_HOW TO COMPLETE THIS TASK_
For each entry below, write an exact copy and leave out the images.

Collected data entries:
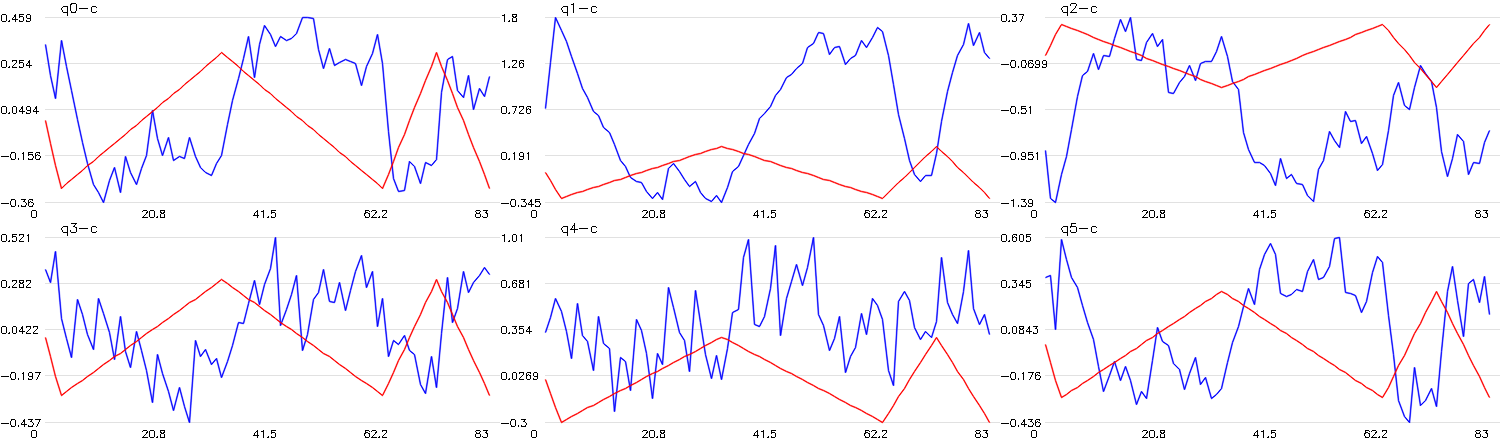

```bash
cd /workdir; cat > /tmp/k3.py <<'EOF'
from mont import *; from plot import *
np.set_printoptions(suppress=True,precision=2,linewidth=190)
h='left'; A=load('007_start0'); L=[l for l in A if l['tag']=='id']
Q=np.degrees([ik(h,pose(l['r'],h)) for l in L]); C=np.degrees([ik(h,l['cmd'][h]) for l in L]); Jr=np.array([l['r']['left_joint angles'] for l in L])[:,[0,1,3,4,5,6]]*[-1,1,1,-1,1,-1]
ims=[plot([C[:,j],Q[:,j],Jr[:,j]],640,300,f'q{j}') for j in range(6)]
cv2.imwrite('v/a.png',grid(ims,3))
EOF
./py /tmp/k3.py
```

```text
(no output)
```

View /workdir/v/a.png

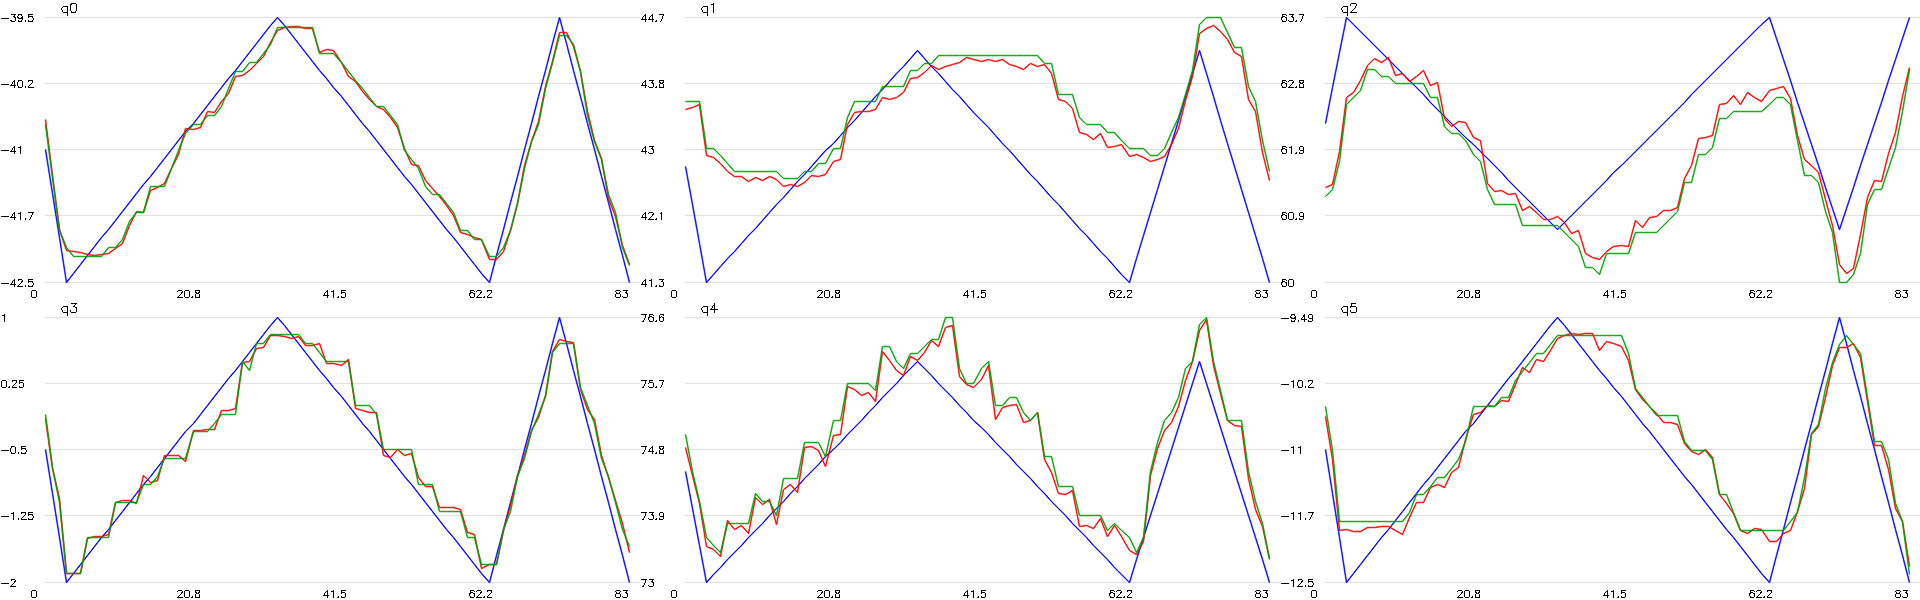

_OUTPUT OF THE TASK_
```bash
cd /workdir; cat > /tmp/k3.py <<'EOF'
from mont import *; from plot import *
np.set_printoptions(suppress=True,precision=2,linewidth=190)
h='left'; A=load('007_start0'); L=[l for l in A if l['tag']=='id']
Q=np.degrees([ik(h,pose(l['r'],h)) for l in L]); C=np.degrees([ik(h,l['cmd'][h]) for l in L]); Jr=np.array([l['r']['left_joint angles'] for l in L])[:,[0,1,3,4,5,6]]*[-1,1,1,-1,1,-1]
ims=[plot([C[:,j],Q[:,j],Jr[:,j]],640,300,f'q{j}') for j in range(6)]
cv2.imwrite('v/a.png',grid(ims,3))
EOF
./py /tmp/k3.py
```

```text
(no output)
```

View /workdir/v/a.png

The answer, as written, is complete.